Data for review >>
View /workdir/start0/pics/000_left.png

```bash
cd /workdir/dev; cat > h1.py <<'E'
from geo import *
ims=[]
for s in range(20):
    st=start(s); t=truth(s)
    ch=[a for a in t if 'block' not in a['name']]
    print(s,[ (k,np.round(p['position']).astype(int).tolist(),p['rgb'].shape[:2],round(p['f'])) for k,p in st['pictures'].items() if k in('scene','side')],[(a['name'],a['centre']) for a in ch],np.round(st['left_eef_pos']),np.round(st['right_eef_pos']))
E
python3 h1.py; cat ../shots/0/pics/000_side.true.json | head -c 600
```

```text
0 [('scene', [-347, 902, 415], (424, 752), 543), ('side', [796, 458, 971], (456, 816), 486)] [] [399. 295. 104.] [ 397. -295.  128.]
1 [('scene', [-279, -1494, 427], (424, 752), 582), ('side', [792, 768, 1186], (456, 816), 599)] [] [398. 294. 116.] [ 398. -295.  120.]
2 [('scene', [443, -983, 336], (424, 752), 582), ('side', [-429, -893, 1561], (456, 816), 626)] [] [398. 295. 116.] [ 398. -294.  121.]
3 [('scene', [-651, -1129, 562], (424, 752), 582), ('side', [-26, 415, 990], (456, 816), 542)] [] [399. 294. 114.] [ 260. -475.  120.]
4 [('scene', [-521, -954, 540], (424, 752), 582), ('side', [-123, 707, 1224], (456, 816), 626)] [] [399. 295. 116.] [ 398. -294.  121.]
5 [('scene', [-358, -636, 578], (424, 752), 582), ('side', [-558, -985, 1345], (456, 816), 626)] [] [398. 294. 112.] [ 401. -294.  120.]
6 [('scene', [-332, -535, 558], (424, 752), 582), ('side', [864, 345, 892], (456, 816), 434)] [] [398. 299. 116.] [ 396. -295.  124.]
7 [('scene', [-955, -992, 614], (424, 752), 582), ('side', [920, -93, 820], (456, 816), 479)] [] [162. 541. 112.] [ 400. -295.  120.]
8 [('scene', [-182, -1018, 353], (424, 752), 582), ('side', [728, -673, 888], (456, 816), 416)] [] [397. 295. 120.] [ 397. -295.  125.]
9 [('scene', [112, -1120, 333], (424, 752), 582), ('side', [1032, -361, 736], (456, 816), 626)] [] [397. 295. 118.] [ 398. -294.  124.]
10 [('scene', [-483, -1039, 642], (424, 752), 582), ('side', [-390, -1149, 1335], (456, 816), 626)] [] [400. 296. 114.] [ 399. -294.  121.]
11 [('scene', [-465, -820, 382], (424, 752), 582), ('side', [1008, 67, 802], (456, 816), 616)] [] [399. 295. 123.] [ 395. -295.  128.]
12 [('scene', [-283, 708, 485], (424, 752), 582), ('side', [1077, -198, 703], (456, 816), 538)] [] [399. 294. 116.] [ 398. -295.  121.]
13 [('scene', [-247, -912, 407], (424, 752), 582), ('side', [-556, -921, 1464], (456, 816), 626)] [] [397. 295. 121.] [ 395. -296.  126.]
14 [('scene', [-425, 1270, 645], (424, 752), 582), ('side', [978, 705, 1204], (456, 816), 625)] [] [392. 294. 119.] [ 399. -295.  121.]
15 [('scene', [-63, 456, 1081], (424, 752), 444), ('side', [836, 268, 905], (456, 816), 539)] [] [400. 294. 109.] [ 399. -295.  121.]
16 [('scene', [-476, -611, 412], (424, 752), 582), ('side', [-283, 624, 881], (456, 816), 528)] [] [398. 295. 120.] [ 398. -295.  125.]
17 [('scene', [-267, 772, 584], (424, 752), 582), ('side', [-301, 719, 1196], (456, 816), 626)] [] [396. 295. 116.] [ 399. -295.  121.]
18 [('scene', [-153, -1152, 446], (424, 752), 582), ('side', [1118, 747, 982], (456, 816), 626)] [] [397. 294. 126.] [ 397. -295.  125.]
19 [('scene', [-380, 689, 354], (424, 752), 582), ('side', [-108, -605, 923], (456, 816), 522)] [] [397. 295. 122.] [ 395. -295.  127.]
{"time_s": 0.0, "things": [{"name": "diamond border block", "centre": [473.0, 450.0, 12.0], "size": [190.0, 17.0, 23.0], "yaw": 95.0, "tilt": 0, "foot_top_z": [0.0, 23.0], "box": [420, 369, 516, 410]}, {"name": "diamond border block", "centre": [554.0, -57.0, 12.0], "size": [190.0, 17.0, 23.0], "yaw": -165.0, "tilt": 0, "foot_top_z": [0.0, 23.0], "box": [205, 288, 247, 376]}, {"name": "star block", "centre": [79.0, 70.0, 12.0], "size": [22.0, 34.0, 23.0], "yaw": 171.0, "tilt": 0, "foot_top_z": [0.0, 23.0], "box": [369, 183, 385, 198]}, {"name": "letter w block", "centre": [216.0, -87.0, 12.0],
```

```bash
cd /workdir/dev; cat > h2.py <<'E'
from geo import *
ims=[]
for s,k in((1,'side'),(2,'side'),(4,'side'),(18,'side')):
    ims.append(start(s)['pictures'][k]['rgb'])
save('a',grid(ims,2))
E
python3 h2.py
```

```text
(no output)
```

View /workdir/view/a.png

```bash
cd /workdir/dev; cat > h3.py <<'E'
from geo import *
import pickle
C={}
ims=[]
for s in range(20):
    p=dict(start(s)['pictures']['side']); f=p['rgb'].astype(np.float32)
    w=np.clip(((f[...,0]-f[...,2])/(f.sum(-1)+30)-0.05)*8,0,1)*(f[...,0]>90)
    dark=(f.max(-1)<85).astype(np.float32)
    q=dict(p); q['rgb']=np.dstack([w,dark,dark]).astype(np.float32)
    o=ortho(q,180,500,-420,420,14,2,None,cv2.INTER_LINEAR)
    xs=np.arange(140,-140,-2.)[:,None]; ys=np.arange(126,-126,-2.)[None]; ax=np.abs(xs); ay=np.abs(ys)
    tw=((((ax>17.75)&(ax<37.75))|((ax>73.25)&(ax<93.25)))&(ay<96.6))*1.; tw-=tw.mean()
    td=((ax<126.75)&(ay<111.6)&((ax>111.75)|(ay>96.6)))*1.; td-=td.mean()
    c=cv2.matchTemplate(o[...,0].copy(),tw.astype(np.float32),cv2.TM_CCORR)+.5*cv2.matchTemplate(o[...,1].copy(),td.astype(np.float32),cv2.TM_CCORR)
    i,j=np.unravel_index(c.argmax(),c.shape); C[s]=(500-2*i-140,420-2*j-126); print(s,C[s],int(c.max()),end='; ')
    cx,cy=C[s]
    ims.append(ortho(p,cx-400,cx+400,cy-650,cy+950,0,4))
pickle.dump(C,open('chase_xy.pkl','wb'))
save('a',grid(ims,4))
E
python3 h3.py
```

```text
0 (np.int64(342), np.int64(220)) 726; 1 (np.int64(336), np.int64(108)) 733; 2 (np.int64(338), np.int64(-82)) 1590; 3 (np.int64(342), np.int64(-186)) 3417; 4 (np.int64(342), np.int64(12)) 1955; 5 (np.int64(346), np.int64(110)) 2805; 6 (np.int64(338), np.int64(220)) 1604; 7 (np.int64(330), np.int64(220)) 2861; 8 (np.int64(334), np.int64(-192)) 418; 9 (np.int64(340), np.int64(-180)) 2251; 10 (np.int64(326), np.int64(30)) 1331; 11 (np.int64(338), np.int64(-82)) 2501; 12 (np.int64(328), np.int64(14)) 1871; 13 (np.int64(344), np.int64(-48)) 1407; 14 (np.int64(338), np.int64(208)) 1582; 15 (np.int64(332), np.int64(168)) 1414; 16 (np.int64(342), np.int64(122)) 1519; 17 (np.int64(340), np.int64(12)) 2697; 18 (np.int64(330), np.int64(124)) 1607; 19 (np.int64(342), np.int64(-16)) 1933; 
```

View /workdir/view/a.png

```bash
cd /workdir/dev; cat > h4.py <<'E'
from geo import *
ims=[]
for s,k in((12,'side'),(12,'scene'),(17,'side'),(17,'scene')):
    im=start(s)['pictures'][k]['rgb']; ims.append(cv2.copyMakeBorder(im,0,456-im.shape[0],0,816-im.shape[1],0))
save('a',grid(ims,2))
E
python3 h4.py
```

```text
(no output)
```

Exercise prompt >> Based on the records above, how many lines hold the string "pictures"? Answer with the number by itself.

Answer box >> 4